This program simply connects to www.google.com at port 80 and requests the
main Google web page. It then prints what it gets back from Google to the
screen.
For those of you curious about HTTP check out the excellent introduction at
http://www.jmarshall.com/easy/http/
*/
#include <iostream>
#include <memory>
#include <dlib/sockets.h>
#include <dlib/sockstreambuf.h>
using namespace std;
using namespace dlib;
int main()
{
try
{
// Connect to Google's web server which listens on port 80. If this
// fails it will throw a dlib::socket_error exception. Note that we
// are using a smart pointer here to contain the connection pointer
// returned from connect. Doing this ensures that the connection
// is deleted even if someone throws an exception somewhere in your code.
std::unique_ptr<connection> con(connect("www.google.com",80));
{
// Create a stream buffer for our connection
sockstreambuf buf(con);
// Now stick that stream buffer into an iostream object
iostream stream(&buf);
// This command causes the iostream to flush its output buffers
// whenever someone makes a read request.
buf.flush_output_on_read();
// Now we make the HTTP GET request for the main Google page.
stream << "GET / HTTP/1.0\r\n\r\n";
// Here we print each character we get back one at a time.
int ch = stream.get();
while (ch != EOF)
{
cout << (char)ch;
ch = stream.get();
}
// At the end of this scope buf will be destructed and flush
// anything it still contains to the connection.
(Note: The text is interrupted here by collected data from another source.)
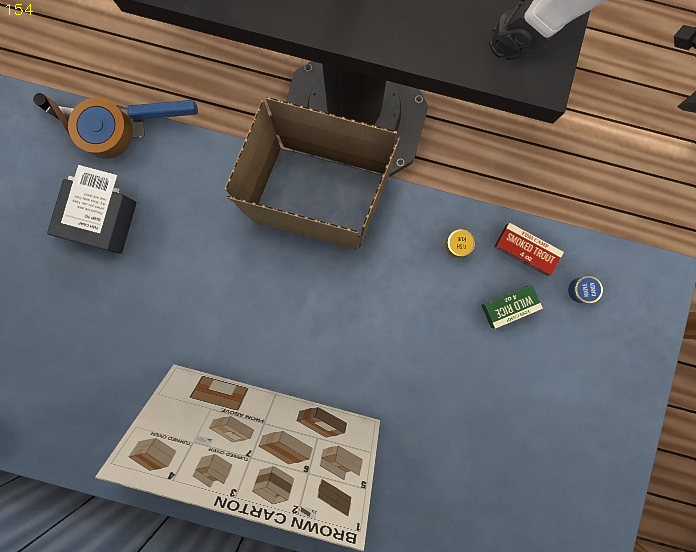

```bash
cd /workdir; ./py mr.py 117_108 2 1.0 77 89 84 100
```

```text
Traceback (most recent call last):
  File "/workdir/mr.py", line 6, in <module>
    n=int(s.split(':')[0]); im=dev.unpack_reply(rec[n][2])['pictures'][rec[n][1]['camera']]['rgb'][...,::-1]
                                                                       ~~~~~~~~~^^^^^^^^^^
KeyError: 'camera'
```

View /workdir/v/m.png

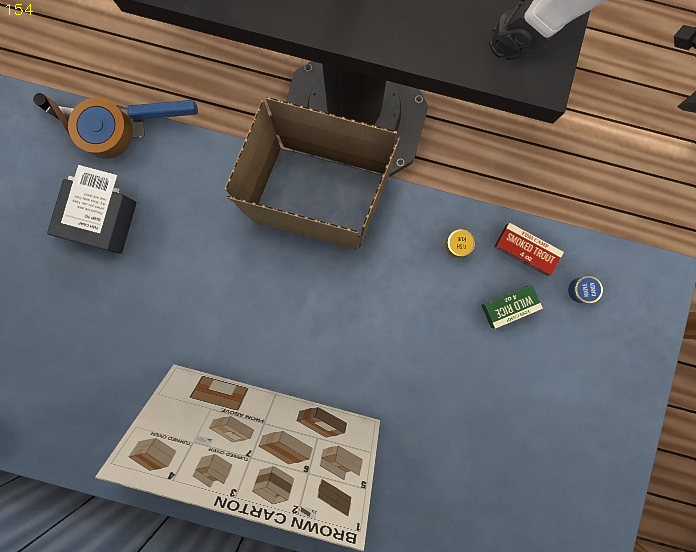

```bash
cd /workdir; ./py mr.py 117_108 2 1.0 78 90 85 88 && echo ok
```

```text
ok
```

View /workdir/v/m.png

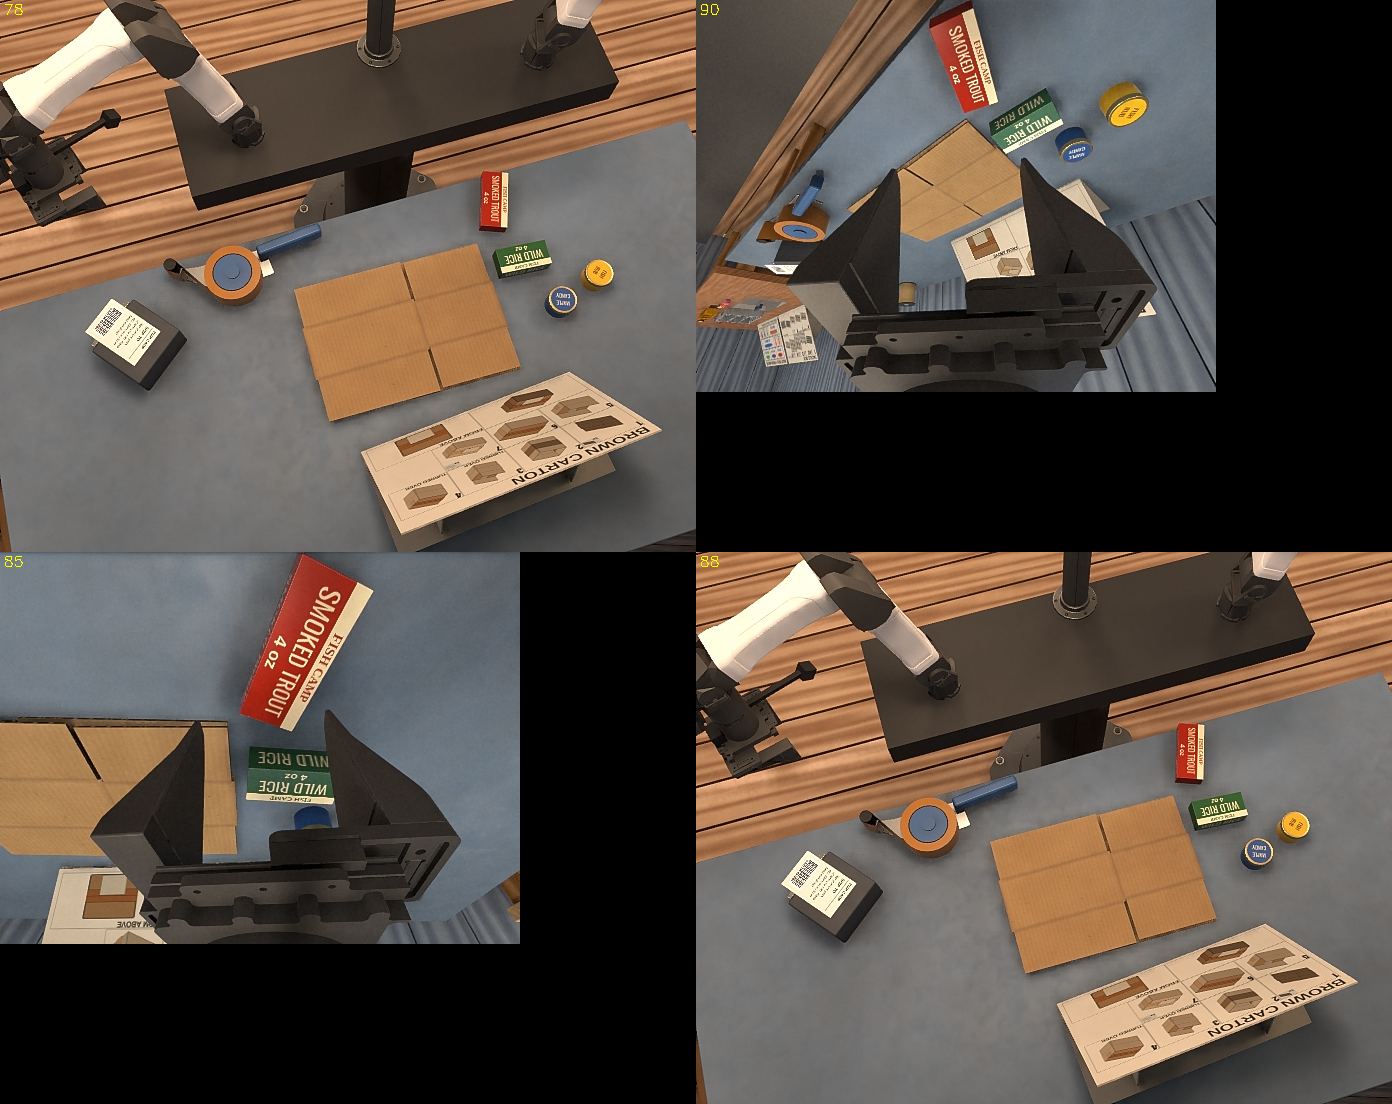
Thus putting
// this } here makes it safe to destroy the connection later on.
// If we just destroyed the connection before buf was destructed
// then buf might try to flush its data to a closed connection
// which would be an error.
}
// Here we call close_gracefully(). It takes a connection and performs
// a proper TCP shutdown by sending a FIN packet to the other end of the
// connection and waiting half a second for the other end to close the
// connection as well. If half a second goes by without the other end
// responding then the connection is forcefully shutdown and deleted.
//
// You usually want to perform a graceful shutdown of your TCP connections
// because there might be some data you tried to send that is still buffered
// in the operating system's output buffers. If you just killed the
// connection it might not be sent to the other side (although maybe
// you don't care, and in the case of this example it doesn't really matter.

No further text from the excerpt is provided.